Costco, Starbucks, and Whole Foods unveiled this past Sunday an alternative to the Employee Free Choice Act (EFCA). According to a very informative Bloomberg.com article by Holly Rosenkrantz, “Under the alternative being sought by the three companies, management could demand a secret-ballot election, and a provision of the original bill requiring binding arbitration for union contracts would be dropped. Penalties would be increased for companies that take action against workers before union elections and refuse to participate in collective bargaining. The alternative would also set a fixed period in which a union election must be held, and would provide unions with the same access to meet with workers as employers get before an organizing vote.”
Not surprising, the proposal was quickly rejected by staunch supporters of EFCA (e.g. the AFL-CIO, Senator Tom Harkin of Iowa), as well as some pro-business groups (e.g. National Right to Work Committee).
If you’re counting votes in the Senate, the business community won a key vote yesterday against EFCA when Senator Arlen Specter (R-PA) stated his intention to vote against the legislation. You can watch his speech below, or read the text here.
In Senator Specter’s words, “The problems of the recession make this a particularly bad time to enact Employees Free Choice legislation. Employers understandably complain that adding a burden would result in further job losses. If efforts are unsuccessful to give Labor sufficient bargaining power through amendments to the NLRA, then I would be willing to reconsider Employees’ Free Choice legislation when the economy returns to normalcy.”
I agree. Bad timing.
Like the retailers, Senator Specter is looking for a middle ground solution. His approach is to make specific revisions to the National Labor Relations Act (NLRA), which he outlines in the text of his speech. Among his suggestions: Establishing a timetable (e.g., require that an election must be held within 10 days of a filing of a joint petition from the employer and the union) and adding unfair labor practices (e.g., an employer or union official visits to an employee at his/her home without prior consent for any purpose related to a representation campaign).

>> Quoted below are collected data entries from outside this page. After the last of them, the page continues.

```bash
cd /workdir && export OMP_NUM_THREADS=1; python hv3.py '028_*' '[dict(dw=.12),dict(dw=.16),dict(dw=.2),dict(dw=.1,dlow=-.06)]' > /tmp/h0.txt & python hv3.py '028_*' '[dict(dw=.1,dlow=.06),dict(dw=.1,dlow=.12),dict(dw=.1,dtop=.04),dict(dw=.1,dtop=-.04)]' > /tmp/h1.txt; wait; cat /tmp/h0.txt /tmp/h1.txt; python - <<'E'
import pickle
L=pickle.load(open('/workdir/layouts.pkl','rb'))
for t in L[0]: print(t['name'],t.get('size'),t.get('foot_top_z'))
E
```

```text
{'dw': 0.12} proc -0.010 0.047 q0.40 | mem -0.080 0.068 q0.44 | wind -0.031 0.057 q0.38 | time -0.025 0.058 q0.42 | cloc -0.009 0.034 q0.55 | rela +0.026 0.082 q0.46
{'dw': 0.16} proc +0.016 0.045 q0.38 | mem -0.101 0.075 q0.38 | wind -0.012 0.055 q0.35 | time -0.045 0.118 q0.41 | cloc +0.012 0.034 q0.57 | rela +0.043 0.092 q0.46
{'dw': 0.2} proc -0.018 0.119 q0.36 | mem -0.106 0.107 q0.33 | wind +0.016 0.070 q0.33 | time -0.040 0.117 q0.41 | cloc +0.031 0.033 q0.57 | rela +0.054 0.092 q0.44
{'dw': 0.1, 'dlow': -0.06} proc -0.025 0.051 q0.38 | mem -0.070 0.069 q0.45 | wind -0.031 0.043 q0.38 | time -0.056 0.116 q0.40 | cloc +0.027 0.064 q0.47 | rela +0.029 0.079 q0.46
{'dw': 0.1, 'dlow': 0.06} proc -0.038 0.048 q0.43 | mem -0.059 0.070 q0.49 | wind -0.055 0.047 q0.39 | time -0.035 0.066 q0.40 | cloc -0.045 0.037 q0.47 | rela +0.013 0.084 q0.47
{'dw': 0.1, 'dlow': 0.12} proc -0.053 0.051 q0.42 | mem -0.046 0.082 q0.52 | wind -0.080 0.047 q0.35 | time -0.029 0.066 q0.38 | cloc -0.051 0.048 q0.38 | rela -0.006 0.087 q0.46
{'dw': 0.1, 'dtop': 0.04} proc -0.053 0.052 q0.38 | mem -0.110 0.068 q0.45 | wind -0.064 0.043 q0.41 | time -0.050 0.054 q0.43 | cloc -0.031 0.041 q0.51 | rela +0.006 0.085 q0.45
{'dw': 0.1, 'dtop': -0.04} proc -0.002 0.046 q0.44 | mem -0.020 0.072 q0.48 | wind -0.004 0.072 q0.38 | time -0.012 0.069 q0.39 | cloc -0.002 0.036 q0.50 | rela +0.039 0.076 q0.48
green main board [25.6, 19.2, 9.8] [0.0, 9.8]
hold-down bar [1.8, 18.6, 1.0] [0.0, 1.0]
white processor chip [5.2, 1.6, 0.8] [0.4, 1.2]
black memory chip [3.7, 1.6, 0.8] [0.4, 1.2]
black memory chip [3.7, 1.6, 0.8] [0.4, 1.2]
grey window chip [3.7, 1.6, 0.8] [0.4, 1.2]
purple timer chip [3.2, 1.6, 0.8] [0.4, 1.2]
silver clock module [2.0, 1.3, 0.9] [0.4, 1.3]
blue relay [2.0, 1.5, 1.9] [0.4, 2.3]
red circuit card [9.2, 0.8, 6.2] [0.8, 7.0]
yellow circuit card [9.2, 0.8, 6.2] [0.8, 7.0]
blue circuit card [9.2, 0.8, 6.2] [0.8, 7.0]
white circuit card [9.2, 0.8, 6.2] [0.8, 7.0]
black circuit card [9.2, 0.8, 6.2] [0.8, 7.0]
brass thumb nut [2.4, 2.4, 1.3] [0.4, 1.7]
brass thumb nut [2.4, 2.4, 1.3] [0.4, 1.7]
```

Is a middle ground solution for labor reform possible? It sure doesn’t look that way. In my opinion, there will be no compromise on EFCA. It will either pass or fail based on which lobbying group spends the most money to sway “swing senators” their way.
Finally, in related news, FedEx is threatening to cancel a multi-billion dollar order for cargo planes with Boeing if Congress passes a law that would make it easier for unions to organize at the company, according to an article in today’s Wall Street Journal. Specifically, there’s a bill in Congress that would remove employees from FedEx’s Express unit from the jurisdiction of the federal Railway Labor Act of 1926 to the National Labor Relations Act. Organizing rules are more stringent under the railway act, hence the reason why FedEx wants to maintain the status quo.
Is the type of action FedEx is threatening to take a harbinger of what’s to come from other companies if EFCA passes?